Quem me vê sentado nesta moderna e confortável poltrona
ao lado do grande vitrô de um décimo segundo andar
de um luxuoso edifício de uma região nobre da cidade,
horas a fio, estático,
olhos fixos em lugar nenhum
jogando a fumaça do cigarro para o lado de fora
imagina, evidentemente, que estou pensando em algo sério
que faço plano, que traço metas e objetivos a curto prazo
ou que, no mínimo, penso em alguém ou em alguma coisa.
Mas nada disto me preocupa.
Se já não sou tão jovem para sonhar acordado
também ainda não sou tão velho para apenas esperar a morte.
Não sonho acordado
Não faço planos
Não acredito que o fim esteja próximo.
Se olho fixo para a televisão
sem ver e sem prestar atenção
é apenas para manter os olhos em atividade;
Se observo detidamente os prédios a minha frente
é porque os mesmos são intransponíveis à visão;
Se busco demoradamente os contornos verde-escuros
dos morros que circundam a cidade
e separam as áreas dos cidadãos e dos miseráveis
é apenas para testar minha atual acuidade visual.
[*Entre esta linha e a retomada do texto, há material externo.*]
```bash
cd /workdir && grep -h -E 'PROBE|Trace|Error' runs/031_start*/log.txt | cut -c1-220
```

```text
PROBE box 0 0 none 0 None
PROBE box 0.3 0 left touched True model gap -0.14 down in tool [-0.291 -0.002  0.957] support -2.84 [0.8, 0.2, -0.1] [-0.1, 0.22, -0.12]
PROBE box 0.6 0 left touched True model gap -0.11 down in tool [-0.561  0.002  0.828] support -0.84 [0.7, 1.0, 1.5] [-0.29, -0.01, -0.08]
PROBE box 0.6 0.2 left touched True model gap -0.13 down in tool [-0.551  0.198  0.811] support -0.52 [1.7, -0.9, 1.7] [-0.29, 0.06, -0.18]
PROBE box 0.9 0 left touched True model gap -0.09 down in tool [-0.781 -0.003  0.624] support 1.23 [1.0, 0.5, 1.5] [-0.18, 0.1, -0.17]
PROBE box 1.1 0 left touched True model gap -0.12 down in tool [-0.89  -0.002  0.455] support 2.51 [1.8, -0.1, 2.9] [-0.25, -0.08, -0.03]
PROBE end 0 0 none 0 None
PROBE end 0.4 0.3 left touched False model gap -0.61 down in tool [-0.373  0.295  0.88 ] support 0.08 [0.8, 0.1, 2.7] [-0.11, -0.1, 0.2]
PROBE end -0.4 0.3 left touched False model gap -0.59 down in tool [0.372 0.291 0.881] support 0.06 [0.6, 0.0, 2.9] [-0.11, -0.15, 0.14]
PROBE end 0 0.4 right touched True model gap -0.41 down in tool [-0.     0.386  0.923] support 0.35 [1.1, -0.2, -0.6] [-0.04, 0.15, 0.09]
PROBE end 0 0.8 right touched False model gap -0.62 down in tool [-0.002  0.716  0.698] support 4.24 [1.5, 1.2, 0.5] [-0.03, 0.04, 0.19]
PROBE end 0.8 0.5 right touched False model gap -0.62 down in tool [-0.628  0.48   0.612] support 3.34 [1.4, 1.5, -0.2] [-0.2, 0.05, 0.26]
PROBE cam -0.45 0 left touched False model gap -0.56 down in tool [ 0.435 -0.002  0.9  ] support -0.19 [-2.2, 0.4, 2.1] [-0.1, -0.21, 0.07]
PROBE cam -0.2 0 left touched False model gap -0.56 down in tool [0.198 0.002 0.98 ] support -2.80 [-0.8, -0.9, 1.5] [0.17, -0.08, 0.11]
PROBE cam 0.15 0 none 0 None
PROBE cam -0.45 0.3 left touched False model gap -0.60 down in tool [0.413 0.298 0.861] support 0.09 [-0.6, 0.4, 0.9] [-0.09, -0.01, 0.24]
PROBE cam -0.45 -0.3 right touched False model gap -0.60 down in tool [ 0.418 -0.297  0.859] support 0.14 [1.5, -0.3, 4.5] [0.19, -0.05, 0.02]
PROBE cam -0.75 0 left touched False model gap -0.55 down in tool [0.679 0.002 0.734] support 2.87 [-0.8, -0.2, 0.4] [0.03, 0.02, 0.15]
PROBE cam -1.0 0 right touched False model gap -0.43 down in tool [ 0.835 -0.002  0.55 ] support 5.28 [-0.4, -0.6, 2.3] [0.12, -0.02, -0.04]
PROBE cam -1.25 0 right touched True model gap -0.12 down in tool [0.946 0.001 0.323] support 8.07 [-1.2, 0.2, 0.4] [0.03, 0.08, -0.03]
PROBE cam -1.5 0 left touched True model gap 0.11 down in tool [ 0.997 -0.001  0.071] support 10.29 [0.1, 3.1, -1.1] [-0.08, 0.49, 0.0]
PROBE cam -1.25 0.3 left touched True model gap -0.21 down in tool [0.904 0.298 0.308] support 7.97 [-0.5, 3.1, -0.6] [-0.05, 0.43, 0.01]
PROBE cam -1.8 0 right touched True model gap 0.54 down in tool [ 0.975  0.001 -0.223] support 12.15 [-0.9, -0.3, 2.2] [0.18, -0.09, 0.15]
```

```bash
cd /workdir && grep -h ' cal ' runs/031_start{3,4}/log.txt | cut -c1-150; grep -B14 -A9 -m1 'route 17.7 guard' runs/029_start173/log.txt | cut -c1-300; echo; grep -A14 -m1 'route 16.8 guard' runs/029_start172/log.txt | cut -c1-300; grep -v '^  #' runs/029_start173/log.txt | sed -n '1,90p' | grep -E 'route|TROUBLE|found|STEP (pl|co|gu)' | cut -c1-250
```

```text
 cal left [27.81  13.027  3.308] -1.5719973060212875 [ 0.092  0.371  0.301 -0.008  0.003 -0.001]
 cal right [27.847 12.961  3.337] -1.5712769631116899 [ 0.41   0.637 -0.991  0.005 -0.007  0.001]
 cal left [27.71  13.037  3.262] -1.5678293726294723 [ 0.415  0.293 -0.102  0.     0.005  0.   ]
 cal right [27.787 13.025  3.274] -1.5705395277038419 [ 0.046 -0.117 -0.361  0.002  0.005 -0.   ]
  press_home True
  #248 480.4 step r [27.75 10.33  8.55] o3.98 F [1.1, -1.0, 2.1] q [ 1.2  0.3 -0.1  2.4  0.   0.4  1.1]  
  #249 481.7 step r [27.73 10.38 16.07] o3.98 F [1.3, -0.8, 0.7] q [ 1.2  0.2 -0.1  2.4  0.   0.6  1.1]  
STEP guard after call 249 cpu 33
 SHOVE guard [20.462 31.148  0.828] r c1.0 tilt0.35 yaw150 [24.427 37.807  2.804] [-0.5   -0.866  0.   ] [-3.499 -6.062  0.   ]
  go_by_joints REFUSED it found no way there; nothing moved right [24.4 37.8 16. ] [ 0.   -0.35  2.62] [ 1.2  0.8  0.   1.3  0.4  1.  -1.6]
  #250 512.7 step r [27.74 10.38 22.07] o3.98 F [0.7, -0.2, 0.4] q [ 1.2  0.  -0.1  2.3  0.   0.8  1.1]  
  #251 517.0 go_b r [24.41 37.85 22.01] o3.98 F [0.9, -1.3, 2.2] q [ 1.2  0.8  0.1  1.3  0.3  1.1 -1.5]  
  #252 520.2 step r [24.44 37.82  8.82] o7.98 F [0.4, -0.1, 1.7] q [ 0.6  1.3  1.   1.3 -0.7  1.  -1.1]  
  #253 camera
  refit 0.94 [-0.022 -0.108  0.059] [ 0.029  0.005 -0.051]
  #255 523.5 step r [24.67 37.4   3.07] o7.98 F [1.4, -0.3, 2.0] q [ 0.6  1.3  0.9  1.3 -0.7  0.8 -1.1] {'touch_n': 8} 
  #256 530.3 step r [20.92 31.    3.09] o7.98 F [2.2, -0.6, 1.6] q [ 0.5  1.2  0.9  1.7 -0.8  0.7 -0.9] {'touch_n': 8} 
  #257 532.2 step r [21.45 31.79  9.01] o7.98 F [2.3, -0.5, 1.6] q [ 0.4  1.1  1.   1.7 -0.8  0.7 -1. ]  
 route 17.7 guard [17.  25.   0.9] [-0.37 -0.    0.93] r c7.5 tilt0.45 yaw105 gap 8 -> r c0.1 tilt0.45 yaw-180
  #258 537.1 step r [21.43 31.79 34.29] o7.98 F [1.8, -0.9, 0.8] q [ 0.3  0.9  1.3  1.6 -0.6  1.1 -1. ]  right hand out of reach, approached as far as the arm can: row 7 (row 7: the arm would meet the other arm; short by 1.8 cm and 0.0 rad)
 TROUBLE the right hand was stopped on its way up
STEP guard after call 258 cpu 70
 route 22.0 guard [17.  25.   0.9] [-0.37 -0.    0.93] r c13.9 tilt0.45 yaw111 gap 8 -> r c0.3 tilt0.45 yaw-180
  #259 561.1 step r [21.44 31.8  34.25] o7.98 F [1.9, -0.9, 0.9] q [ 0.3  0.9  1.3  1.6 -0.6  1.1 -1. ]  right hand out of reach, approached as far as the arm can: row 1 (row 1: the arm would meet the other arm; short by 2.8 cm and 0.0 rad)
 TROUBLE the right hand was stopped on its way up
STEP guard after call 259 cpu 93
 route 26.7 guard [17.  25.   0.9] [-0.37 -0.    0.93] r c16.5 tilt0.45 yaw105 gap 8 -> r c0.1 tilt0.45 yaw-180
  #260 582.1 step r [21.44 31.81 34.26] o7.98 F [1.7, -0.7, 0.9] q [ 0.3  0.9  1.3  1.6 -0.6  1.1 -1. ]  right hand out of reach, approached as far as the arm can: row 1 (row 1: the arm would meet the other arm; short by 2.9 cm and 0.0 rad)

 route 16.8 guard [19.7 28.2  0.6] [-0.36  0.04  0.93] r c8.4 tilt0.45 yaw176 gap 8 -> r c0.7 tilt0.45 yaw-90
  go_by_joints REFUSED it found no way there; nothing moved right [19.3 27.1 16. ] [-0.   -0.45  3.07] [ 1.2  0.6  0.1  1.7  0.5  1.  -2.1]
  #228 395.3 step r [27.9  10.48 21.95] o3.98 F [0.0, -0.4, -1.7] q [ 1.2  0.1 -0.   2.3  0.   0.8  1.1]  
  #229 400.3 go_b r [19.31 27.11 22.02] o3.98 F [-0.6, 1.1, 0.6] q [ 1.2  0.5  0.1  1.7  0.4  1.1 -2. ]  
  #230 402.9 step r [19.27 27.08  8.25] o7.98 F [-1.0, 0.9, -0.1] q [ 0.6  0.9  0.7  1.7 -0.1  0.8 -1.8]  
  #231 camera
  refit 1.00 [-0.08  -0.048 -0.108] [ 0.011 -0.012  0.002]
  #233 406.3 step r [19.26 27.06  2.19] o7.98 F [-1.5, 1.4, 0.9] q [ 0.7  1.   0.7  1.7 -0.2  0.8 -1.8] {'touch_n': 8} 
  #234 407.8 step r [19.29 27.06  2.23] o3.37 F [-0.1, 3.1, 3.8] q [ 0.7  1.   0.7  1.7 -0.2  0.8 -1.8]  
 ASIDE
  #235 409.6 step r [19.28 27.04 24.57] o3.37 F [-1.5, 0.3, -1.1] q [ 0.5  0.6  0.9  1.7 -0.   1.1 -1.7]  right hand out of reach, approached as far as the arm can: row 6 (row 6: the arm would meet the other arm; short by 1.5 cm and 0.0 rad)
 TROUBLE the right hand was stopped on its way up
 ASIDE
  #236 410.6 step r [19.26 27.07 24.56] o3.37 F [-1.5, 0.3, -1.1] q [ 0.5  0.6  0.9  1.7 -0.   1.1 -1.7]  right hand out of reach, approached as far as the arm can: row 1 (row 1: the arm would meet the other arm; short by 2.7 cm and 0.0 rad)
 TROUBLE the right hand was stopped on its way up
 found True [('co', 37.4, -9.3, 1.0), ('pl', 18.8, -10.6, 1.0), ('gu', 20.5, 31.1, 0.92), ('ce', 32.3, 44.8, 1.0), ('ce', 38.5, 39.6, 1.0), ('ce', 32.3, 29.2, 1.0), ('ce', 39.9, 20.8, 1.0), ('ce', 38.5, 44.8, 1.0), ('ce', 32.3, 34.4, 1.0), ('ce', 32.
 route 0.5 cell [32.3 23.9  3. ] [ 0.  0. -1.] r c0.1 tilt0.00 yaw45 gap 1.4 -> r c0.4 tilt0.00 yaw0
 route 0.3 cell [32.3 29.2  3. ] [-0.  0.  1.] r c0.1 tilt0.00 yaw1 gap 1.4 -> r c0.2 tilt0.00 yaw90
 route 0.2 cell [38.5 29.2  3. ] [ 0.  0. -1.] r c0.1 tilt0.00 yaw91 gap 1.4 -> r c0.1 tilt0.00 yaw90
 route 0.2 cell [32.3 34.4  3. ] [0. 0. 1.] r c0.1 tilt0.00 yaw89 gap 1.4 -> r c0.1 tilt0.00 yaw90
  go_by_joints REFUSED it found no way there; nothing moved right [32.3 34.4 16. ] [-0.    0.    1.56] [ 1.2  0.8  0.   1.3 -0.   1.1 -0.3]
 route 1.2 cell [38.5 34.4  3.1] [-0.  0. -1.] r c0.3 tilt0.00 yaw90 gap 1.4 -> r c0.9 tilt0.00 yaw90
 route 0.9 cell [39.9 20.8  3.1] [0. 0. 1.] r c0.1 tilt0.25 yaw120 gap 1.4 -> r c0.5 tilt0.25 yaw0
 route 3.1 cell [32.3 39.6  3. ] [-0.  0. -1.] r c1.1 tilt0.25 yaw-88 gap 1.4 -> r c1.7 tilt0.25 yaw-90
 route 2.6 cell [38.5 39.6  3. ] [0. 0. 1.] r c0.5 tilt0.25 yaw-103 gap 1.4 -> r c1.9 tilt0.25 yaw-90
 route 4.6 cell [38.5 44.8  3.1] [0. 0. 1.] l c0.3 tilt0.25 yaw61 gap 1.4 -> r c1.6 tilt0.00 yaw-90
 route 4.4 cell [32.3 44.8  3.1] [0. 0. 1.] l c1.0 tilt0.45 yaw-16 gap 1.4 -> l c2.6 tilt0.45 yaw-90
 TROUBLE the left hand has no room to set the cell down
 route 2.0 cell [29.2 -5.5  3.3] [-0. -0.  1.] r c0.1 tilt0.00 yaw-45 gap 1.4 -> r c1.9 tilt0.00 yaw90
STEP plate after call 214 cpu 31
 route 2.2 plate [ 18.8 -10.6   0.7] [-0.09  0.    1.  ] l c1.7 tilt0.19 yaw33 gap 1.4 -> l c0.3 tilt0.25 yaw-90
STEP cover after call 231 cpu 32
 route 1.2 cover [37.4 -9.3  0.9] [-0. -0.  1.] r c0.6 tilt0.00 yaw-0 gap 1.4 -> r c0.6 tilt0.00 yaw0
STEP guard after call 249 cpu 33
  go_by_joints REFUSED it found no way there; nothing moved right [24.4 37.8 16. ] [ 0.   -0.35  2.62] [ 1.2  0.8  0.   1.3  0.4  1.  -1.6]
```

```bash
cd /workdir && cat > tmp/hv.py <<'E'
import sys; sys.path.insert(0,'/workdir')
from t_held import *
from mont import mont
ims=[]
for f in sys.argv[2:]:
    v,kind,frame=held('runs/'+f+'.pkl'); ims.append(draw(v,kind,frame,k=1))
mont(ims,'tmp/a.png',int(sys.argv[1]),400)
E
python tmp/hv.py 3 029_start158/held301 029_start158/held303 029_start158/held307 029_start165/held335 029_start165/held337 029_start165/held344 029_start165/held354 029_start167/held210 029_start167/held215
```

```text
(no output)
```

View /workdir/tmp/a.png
Não faço distinção entre os rostos e as figuras
que me passam pela mente
muito menos busco alguém em especial;
Não sinto a diferença
entre o piso seguro do concreto que me sustenta
e o vazio do espaço aberto do além-janela
nem percebo a transição
entre a luz opaca do sol poente
e a luz artificial, multicolorida, que vai iluminando
prédios, pessoas e o asfalto lá embaixo;
Não me preocupa saber
se é segunda ou sexta-feira
se são dezoito ou vinte e quatro horas;
que o tempo, enquanto cronologia,
já não tem qualquer importância para mim.
Deixem-me, portanto, escolher o meu jeito de ser
Deixem-me, por favor, observar apenas a passagem do tempo
Deixem-me, afinal, continuar aqui, sozinho, em paz,
esperando.
Apenas esperando o depois.
S. Paulo-Angélica-12.11.91.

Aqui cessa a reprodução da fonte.